Голубков повесил трубку и выгреб сдачу, которую в специальный металлический кармашек высыпал автомат. Умные здесь таксофоны. И честные. Сдачу дают с точностью до копейки. Вместо московских продавцов поставить бы такие автоматы!
"Слушаюсь, товарищ генерал-лейтенант".
"Так точно, товарищ генерал-лейтенант".
"Вас понял, товарищ генерал-лейтенант".
Да, понял. И гораздо больше, чем Волков мог даже вообразить.
С Назаровым или без Назарова, но ребят ждут на польско-белорусской границе. Почему -- неизвестно. Зато известно -- зачем.
А это было гораздо важней.
Голубков спустился в порт, нашел диспетчерскую и долго выяснял, может ли он отправить радиограмму одному из пассажиров на борту парома, идущего в Стамбул. В Ларнаке почти все торговцы, кто лучше, кто хуже, но говорили по-русски, даже на турецких харчевнях красовались надписи: "Русски борч". Но до диспетчерской порта русская волна еще не дошла. Когда наконец с грехом пополам выяснилось, что радиограмму послать можно, возникла новая трудность: на каком языке? На русском латинскими буквами? Но радист и смотреть на листок не стал: не понимаю и не хочу понимать. В обсуждении, как выйти из положения, приняли участие человек десять служащих, не загруженных работой в этот поздний ночной час. Причем обсуждали они это с азартом футбольных болельщиков, едва ли не вцепляясь друг другу в усы. И в конце концов кого-то озарило: "Факс!" Проблема была решена.

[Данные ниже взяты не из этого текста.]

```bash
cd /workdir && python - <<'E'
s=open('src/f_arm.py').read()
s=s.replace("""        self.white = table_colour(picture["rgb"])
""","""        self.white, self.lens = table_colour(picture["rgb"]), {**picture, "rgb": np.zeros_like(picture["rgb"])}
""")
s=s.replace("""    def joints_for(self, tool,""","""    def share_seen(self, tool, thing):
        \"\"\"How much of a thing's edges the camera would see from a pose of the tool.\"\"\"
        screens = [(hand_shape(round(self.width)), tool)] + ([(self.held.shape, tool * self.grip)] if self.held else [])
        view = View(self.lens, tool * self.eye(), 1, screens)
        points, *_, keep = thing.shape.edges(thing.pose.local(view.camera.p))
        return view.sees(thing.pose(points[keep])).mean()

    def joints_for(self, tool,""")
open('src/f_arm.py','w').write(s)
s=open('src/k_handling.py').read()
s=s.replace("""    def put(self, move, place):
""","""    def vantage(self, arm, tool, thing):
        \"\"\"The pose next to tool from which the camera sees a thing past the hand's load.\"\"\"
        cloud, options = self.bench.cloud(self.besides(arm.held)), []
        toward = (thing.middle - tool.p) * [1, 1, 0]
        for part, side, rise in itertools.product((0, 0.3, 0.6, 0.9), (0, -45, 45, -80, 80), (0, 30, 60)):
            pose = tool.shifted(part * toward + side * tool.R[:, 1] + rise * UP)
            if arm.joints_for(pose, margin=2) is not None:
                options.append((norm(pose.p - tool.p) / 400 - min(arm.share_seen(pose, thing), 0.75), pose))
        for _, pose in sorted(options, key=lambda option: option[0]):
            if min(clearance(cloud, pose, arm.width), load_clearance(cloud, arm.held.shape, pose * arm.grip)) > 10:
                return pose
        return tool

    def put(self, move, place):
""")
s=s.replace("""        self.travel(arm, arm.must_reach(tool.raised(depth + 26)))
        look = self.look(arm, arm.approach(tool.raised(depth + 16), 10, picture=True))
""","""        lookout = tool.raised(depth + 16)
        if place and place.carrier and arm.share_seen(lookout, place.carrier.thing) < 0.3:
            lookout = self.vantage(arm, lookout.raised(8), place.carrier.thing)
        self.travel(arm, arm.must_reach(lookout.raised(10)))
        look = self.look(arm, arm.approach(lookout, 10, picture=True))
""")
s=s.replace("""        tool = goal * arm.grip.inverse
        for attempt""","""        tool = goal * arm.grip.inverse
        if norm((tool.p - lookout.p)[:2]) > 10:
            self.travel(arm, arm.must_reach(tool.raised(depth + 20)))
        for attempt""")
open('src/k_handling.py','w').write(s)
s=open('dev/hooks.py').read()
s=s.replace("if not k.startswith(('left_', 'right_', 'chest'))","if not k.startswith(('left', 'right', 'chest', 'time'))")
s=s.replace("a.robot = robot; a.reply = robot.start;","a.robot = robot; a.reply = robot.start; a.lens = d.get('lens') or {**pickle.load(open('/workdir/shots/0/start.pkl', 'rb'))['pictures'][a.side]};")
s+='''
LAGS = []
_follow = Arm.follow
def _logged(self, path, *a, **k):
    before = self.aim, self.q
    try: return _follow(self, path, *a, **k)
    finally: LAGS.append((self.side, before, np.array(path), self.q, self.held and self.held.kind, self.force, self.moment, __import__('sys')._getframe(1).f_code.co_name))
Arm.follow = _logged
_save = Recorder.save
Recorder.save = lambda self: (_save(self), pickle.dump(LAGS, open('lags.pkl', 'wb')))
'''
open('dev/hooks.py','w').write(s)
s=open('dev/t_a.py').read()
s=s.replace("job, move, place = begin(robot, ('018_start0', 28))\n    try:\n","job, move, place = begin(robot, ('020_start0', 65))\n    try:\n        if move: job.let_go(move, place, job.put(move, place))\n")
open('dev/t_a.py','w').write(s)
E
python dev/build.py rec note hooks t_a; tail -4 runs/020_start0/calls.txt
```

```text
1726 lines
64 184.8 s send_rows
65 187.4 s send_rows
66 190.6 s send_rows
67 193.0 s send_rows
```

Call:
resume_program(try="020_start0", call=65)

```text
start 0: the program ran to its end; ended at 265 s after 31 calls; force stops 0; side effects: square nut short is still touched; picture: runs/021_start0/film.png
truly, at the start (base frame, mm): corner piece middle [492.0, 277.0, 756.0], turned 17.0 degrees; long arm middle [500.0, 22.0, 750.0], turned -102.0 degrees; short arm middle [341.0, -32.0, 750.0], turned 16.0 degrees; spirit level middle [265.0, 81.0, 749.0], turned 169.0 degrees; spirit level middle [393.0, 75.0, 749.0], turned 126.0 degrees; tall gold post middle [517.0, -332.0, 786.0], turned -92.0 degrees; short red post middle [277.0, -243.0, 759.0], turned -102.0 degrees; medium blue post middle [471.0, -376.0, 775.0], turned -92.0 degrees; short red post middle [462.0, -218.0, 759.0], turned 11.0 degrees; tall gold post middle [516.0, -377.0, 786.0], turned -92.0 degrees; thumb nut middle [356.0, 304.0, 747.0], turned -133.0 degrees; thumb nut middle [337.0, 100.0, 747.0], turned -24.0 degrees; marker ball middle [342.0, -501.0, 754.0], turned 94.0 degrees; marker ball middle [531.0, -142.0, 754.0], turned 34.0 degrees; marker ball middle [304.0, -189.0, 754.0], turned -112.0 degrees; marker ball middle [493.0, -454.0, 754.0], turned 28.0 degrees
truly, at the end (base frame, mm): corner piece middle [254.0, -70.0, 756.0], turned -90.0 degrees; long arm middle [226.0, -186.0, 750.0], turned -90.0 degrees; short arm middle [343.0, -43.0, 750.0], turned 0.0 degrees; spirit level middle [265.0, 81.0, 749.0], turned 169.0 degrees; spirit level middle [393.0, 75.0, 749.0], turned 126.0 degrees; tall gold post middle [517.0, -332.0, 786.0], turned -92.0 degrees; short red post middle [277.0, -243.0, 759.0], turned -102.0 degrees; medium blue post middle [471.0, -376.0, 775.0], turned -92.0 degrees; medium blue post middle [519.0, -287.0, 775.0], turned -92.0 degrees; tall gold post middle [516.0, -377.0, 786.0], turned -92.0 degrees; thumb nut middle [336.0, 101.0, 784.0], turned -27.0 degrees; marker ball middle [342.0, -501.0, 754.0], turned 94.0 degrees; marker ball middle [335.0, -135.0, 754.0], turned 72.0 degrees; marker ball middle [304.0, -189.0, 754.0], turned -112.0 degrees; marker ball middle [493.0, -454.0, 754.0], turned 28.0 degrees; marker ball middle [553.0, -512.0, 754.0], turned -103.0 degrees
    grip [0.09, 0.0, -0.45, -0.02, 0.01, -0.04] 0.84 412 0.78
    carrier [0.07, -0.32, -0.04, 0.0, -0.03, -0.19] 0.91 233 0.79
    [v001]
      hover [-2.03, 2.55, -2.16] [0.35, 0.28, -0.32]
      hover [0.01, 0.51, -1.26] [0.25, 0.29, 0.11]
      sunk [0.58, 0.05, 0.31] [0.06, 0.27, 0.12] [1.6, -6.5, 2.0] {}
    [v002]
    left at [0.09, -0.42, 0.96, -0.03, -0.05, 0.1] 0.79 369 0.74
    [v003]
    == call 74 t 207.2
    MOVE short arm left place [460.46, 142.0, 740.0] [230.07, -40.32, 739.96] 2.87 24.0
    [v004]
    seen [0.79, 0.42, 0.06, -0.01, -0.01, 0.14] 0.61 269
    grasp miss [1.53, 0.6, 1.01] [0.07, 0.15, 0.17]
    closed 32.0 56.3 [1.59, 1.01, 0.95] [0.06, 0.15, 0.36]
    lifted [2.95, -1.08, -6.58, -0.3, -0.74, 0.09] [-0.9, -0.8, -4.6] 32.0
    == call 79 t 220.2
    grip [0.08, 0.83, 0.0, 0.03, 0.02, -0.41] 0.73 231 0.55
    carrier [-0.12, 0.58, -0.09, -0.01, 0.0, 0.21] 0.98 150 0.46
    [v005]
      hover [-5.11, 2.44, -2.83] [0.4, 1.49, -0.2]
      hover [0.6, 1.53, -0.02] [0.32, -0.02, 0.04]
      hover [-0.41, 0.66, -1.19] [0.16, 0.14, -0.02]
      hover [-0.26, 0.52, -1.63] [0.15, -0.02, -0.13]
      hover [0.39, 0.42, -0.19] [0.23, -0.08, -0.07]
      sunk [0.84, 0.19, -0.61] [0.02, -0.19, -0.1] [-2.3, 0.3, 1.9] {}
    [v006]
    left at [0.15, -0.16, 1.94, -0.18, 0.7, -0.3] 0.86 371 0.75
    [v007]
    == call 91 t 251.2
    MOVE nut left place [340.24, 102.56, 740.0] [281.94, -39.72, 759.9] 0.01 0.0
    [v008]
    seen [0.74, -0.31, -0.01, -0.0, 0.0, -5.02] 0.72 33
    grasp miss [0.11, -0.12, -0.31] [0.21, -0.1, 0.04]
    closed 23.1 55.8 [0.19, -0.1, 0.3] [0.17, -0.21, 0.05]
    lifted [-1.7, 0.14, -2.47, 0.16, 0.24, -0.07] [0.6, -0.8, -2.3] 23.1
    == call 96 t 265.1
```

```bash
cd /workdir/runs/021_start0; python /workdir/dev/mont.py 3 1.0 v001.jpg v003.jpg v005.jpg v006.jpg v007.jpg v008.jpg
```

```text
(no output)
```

Голубков присел в углу диспетчерской и долго, снимая испорченные листки, сочинял текст. Имя адресата -- Сергей Пастухов -- он вывел крупными латинскими буквами. Поймут. А дальше написал:
"Дорогой Сережа! Пишет тебе твой дядя Костя Голубков. У нас печальные новости. Сгорел дом наших соседей, говорят, из-за взрыва газа в подвале или еще чего. Все, кто были в доме, погибли. В том числе и дядя Аркадий, о нем я уже отбил телеграмму в Москву. Так что встретит вас не сосед, а другой человек. Ты его должен помнить, он будет ждать тебя на дороге возле нового двора, а звать его скорее всего Иса Мадуев. Твой дядя Костя".
И уже в отеле, добравшись наконец до постели и удобно пристроив на подушке ноющее от ушиба плечо, Голубков вдруг подумал: все, что он сделал, имеет вышедшее из повседневного употребления, но точное название -государственная измена.